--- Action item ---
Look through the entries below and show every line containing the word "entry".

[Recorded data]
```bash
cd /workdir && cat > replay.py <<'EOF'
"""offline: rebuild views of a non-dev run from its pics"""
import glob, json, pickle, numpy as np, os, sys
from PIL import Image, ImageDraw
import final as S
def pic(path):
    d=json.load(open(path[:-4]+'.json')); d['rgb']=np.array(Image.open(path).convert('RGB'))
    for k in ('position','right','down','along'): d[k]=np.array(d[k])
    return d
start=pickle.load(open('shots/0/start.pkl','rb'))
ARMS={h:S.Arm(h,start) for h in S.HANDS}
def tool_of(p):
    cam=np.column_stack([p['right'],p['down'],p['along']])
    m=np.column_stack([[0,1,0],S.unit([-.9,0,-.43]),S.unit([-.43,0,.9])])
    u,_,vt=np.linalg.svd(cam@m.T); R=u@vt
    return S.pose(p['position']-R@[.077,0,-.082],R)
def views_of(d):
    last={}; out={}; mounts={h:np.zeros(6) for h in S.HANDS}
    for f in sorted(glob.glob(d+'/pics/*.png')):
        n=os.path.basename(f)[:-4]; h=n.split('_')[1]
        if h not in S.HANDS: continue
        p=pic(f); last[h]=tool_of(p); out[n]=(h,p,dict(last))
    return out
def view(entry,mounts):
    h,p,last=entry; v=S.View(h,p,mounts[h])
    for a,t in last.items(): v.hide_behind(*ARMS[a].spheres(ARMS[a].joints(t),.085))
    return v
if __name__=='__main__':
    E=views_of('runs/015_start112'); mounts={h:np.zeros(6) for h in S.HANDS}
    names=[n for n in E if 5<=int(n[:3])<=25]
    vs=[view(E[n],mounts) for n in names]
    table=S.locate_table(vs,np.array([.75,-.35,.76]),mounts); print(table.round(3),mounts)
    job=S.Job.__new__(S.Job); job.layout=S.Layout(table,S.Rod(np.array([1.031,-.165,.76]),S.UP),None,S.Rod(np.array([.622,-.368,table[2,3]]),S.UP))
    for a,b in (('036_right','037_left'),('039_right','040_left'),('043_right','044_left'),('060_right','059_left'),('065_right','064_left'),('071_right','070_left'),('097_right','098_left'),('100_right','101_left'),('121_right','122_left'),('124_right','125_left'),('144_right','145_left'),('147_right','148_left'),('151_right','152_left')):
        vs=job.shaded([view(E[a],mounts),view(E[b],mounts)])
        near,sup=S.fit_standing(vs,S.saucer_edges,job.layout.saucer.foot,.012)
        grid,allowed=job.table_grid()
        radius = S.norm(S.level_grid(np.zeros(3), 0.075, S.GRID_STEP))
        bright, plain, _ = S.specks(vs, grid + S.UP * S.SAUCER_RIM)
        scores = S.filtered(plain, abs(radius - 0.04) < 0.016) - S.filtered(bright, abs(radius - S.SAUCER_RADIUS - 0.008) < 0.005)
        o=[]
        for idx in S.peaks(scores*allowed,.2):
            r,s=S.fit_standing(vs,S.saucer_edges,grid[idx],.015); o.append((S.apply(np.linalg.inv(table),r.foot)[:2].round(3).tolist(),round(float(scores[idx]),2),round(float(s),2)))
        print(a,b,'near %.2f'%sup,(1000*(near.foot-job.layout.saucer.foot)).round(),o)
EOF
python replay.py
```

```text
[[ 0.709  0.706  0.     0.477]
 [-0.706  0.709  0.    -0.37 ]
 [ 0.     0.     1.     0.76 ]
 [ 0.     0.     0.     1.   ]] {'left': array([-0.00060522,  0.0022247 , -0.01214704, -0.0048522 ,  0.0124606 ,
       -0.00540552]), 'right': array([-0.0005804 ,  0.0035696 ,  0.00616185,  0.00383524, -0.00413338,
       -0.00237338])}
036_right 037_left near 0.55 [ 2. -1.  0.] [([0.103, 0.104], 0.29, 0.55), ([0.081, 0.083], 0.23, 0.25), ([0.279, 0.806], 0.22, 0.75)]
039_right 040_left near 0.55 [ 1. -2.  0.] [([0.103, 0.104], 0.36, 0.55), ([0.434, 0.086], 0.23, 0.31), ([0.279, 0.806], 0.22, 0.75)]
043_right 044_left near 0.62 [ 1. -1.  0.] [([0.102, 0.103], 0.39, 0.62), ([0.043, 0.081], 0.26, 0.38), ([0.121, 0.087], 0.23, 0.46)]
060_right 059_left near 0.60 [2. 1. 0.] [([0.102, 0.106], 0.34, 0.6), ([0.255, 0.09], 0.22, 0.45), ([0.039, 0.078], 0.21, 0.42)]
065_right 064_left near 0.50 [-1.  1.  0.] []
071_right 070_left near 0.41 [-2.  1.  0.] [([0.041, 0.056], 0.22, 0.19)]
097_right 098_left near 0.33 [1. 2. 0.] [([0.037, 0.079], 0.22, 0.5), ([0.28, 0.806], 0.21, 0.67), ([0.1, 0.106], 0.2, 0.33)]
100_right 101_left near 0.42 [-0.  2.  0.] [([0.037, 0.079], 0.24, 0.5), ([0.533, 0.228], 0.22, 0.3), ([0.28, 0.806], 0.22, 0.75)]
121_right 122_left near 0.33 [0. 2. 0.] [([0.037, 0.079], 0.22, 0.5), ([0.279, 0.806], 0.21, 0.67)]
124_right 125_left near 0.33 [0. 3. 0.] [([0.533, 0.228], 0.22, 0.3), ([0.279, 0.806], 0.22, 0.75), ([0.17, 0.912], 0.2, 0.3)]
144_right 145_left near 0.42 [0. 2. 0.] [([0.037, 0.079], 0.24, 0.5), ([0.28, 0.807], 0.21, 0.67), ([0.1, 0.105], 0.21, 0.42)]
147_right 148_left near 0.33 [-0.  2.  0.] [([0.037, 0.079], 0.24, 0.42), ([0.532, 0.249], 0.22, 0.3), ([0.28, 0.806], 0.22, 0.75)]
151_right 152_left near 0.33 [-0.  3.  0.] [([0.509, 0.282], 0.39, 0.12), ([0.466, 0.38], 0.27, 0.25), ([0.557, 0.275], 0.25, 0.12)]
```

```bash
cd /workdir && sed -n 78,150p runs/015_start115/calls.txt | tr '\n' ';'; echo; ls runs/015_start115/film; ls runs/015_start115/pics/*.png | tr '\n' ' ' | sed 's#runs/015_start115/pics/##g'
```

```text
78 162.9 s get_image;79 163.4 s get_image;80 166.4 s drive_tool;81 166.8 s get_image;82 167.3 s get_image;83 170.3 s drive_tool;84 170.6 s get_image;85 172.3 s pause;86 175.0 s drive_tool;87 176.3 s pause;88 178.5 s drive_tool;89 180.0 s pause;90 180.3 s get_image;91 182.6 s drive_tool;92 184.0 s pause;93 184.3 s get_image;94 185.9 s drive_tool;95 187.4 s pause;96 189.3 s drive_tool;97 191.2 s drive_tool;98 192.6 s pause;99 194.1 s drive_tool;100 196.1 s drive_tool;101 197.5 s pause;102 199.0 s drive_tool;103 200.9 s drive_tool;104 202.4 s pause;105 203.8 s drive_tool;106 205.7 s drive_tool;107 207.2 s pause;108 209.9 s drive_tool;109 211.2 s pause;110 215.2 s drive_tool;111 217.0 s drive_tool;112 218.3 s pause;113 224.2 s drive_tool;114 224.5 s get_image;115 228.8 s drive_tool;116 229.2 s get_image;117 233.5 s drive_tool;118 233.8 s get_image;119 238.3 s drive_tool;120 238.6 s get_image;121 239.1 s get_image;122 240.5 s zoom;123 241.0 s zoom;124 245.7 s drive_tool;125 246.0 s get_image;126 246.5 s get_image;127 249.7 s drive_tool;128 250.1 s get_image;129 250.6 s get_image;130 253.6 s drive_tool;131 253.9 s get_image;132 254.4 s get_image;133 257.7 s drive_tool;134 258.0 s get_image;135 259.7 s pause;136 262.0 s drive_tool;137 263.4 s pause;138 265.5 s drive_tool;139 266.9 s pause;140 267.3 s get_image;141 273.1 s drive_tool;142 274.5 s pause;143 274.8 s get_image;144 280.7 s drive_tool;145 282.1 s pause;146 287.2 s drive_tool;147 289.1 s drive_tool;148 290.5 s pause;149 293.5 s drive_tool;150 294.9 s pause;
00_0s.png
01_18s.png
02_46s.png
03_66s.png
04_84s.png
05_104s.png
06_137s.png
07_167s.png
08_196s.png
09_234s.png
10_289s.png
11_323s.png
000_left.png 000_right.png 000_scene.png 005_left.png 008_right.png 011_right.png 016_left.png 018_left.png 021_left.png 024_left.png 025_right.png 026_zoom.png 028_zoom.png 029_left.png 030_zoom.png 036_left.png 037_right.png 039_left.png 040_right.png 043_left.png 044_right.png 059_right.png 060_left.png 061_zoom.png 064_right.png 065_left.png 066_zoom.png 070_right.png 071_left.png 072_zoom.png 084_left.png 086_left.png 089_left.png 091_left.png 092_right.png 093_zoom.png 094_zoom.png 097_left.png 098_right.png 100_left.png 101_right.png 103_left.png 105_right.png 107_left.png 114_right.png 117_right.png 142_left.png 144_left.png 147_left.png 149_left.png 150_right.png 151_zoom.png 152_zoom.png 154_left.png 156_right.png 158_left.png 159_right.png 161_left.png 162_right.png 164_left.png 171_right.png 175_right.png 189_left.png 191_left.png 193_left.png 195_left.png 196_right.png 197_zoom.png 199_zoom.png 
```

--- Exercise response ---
def view(entry,mounts):
    h,p,last=entry; v=S.View(h,p,mounts[h])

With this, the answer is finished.